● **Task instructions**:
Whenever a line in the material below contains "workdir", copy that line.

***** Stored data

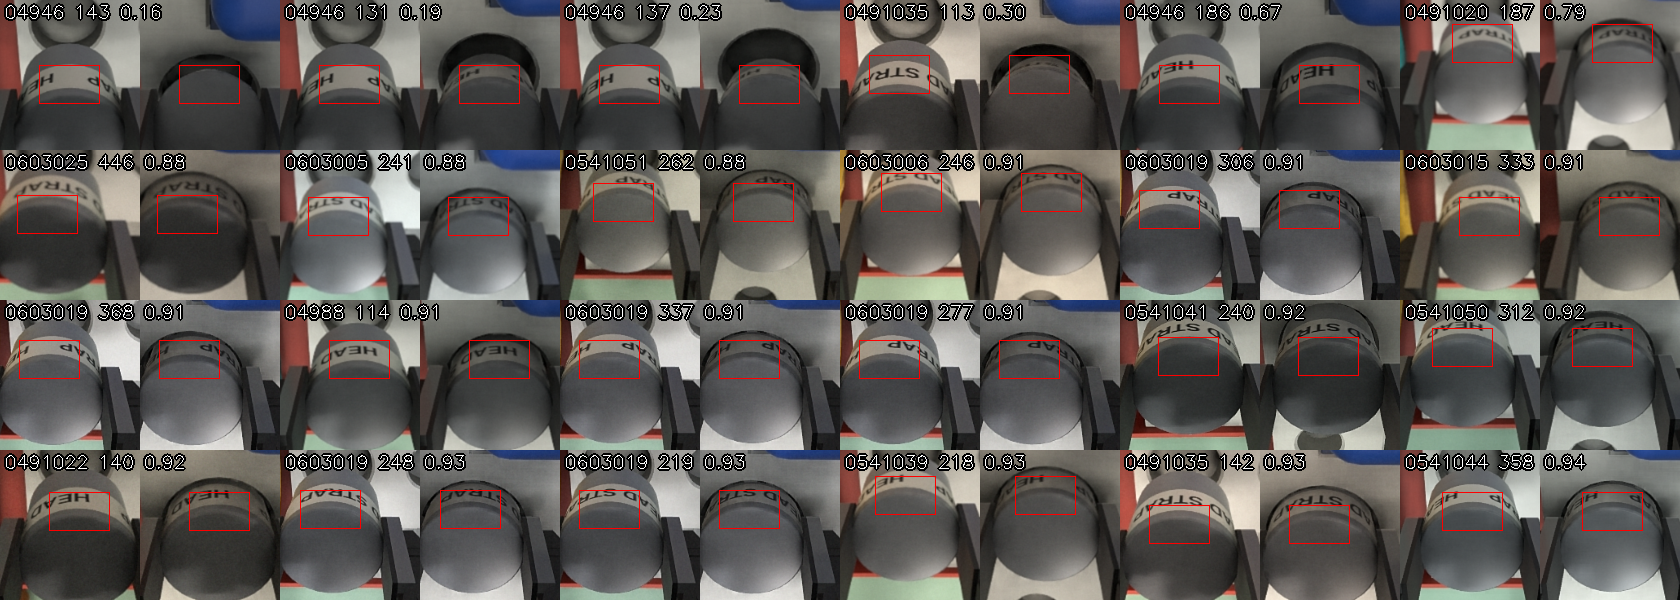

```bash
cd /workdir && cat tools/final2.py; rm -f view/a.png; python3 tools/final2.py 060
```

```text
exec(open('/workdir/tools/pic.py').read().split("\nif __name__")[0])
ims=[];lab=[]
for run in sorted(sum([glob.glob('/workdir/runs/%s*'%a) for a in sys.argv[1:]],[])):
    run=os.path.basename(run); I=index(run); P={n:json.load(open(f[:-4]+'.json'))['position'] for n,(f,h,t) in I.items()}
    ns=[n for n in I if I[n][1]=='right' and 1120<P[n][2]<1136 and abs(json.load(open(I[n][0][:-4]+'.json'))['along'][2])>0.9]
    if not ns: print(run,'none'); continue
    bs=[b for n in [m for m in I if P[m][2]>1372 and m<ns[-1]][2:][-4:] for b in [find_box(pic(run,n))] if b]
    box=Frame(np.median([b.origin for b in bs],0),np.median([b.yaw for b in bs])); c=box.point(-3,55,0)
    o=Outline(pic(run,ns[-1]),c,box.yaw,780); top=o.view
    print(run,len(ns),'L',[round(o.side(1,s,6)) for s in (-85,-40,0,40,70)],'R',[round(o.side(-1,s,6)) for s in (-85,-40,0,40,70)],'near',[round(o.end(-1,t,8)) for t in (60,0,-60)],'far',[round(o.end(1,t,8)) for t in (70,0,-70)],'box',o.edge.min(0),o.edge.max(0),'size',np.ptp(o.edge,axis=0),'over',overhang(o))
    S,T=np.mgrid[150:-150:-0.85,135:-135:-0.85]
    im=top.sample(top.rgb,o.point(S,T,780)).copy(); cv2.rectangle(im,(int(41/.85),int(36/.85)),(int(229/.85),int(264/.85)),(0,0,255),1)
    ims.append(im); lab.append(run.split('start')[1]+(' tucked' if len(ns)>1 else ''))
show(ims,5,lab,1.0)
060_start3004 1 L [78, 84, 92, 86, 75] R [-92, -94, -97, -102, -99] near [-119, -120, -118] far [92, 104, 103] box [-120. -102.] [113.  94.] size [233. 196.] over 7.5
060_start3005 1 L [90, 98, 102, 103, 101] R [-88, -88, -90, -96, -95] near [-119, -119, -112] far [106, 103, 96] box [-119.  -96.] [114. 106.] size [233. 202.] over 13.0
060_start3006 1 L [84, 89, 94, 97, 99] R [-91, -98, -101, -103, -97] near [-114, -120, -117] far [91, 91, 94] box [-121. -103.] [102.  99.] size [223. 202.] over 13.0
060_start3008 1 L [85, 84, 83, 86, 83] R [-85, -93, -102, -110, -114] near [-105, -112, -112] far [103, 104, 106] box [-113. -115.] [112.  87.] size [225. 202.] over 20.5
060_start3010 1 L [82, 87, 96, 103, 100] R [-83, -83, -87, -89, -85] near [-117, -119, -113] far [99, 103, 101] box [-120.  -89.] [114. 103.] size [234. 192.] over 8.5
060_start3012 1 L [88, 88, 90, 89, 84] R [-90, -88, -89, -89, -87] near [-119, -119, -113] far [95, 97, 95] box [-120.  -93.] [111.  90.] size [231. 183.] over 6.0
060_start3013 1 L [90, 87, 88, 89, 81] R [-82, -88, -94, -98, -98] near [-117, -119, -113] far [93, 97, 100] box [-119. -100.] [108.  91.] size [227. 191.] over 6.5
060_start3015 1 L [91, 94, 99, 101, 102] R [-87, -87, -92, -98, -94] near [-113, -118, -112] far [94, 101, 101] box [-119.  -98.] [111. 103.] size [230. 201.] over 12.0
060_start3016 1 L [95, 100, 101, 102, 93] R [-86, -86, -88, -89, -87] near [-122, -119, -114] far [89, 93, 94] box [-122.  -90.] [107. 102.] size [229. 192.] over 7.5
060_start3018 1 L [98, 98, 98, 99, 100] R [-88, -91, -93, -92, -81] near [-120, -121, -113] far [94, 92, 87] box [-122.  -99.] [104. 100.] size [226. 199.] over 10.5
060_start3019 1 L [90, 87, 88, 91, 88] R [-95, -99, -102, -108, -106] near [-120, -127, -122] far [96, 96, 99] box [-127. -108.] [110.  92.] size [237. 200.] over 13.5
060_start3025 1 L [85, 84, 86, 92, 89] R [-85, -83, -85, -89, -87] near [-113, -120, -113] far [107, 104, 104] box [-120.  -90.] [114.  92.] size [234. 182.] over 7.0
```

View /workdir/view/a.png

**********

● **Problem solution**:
cd /workdir && cat tools/final2.py; rm -f view/a.png; python3 tools/final2.py 060
exec(open('/workdir/tools/pic.py').read().split("\nif __name__")[0])
for run in sorted(sum([glob.glob('/workdir/runs/%s*'%a) for a in sys.argv[1:]],[])):
View /workdir/view/a.png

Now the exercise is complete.